Inside Story
- Author: Martin Amis
- Language: English
- Genre: Autobiographical fiction
- Publisher: Jonathan Cape
- Publication date: 24 September 2020
- Pages: 560
- ISBN: 978-0-593-31829-4
- Dewey Decimal: 823/.914 21

= Inside Story (novel) =

2020 novel by Martin Amis

Inside Story is an autobiographical novel by the English author Martin Amis, published in 2020. It was Amis' final novel to be published before his death in 2023.

==Synopsis==
The book revolves around a fictionalized account of Amis' relationship with three central figures who have died: Philip Larkin, Saul Bellow and Christopher Hitchens. Another central figure, Phoebe Phelps, is entirely fictional, and characterized by a mixture of hyper-sexuality and vulnerability reminiscent of previous female characters written by Amis (e.g. Nicola Six in London Fields, Gloria Prettyman in The Pregnant Widow). The novel begins with Amis welcoming the reader into his home. It is interspersed with sections in which Amis addresses the reader directly and discusses the art of writing. The final part of the novel describes the death of each of the three principal figures (Larkin, Bellow, Hitchens), followed by Amis himself bidding farewell to the reader.

==Development==
Amis first attempted to write a second memoir (his first being Experience) during his stay in Uruguay, between 2003 and 2006. It was provisionally called Life. In 2005, having written about 100,000 words, he read the manuscript and decided it was "dead". He eventually developed a 30-page section of it which he did like into The Pregnant Widow, and abandoned the project for several years. He was moved to try it again following the death of Christopher Hitchens: "when Christopher died I thought, 'Christ, they're all dead now'. I mean, Saul, Christopher and Philip Larkin, who is the other dominant figure. And I thought 'Well, that gives me a bit more freedom'". The addition of Pheobe Phelps, a completely made-up character, afforded more space for the imagination.

==Structure and themes==
The book is divided into an introduction ('Preludial'), five parts (the last three called 'antepenultimate, 'penultimate', and 'ultimate'), and two postscripts ('Afterthought' and 'Addendum'). A short story, 'Oktober', is included between parts 2 and 3. Parts 1 and 4 include interludes in which Amis discusses writing.

Death is the main theme of the book. Amis reflects lengthily upon the death of Larkin, Bellow and Hitchens.

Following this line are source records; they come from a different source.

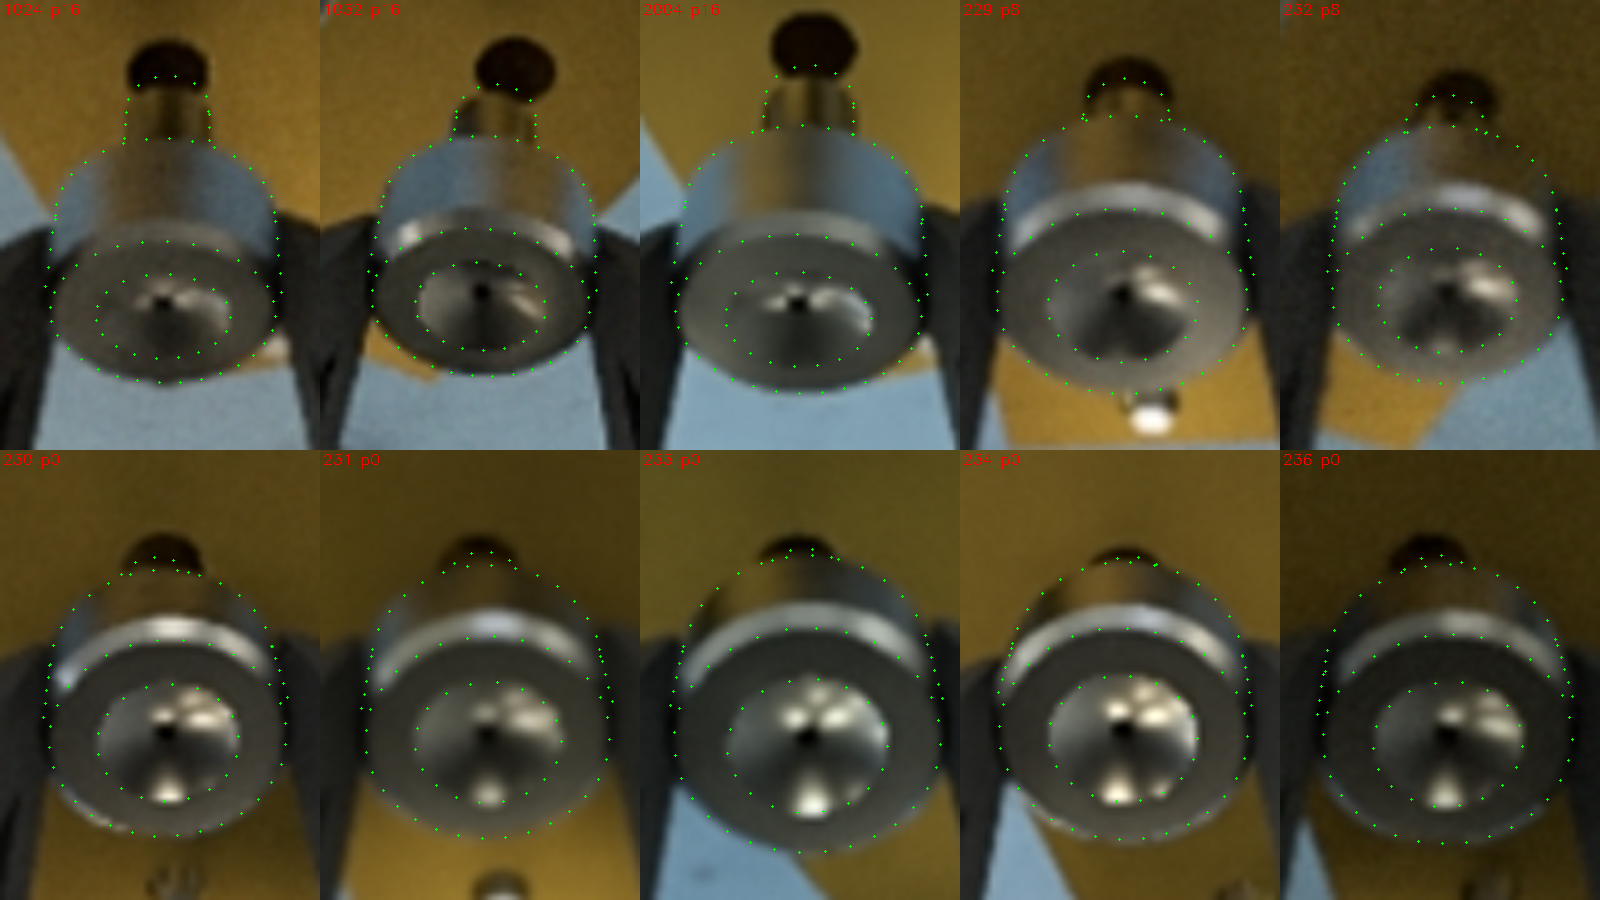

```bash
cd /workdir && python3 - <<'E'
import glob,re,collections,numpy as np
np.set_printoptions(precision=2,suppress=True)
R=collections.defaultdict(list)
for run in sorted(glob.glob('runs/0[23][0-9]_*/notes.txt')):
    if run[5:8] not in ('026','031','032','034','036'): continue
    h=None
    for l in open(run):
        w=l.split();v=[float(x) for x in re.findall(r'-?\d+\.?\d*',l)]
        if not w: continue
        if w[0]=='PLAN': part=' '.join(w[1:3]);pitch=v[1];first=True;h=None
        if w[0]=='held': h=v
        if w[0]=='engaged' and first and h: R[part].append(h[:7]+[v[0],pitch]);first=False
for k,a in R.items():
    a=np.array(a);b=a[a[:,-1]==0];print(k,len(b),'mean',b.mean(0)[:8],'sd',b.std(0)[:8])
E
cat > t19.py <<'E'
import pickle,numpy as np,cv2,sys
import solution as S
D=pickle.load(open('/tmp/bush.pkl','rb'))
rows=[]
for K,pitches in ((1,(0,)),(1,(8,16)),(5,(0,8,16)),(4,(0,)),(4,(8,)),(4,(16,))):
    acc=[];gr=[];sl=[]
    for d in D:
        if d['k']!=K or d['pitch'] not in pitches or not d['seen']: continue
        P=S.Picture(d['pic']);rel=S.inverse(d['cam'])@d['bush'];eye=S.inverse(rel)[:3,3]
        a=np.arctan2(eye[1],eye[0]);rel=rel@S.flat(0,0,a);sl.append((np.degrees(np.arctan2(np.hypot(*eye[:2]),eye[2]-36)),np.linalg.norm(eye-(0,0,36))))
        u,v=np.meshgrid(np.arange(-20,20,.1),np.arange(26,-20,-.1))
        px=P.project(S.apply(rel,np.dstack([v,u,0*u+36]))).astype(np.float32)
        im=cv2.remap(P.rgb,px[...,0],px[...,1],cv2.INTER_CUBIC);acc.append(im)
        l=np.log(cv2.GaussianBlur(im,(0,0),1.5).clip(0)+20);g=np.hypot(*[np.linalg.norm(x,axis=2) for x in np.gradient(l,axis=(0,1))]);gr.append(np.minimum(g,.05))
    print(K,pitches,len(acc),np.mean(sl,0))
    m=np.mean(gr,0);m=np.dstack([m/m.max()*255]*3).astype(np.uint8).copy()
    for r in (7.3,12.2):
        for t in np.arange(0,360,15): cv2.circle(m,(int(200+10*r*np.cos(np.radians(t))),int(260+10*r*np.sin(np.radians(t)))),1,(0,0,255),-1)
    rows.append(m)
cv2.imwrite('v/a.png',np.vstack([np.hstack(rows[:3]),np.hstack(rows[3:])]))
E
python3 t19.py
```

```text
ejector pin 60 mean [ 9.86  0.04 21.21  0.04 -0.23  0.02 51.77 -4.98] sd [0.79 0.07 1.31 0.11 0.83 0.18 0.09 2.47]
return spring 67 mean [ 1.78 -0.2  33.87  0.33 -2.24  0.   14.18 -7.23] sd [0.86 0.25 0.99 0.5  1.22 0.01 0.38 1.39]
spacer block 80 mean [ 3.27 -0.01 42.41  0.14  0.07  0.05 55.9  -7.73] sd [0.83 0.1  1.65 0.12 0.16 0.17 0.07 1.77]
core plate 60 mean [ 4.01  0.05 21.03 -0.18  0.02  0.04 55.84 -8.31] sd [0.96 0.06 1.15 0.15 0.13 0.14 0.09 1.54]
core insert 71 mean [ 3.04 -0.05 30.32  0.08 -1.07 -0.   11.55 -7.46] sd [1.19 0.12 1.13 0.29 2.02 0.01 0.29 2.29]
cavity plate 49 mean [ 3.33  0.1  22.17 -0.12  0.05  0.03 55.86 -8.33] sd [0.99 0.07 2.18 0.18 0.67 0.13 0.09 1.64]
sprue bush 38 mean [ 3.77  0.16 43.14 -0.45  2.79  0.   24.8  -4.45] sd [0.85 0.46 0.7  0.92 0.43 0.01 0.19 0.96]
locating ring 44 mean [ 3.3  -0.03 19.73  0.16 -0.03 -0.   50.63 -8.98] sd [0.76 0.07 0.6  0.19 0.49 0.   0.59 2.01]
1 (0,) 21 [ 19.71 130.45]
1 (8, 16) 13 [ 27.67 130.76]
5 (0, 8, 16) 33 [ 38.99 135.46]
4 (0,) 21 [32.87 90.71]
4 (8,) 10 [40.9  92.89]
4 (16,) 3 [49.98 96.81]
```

He also visits the fictional character Phoebe Phelps in her crippled old age, and comments in a postscript on the death of his stepmother, Elizabeth Jane Howard. Amis also laments the approaching end of his writing life. He confesses that at seventy, writing another long fiction seems unlikely, and that he will probably write shorter works until he will eventually "shut up and read".

==Reception==
Inside Story was for the most part favourably reviewed, although particular aspects of it were regularly critiqued. Several reviewers were baffled by the claim that it was a novel: "Martin Amis’s Inside Story contains so much autofiction, metafiction and just plain nonfiction (there’s an index) that one doesn’t know how to classify the book" Others felt the novel was somewhat recycled, with several ideas and character types appearing in previous novels and essays. As in other Amis novels, critics praised his singular style: "The great lines come flying at you, as always, volleyed out of the cleft of the book and into the magic space beneath your raised eyebrows." Kevin Power wrote that, as in Amis' best novels, Inside Story creates a feeling of intimacy with the reader. Recalling a line from Saul Bellow's Herzog - "Each man has his own batch of poems", Power summarizes the conundrum of the book's genre thus: "What is Inside Story? A novel? A memoir? Perhaps it’s simply an anthology – autumnal, summative – of Martin Amis’s poems".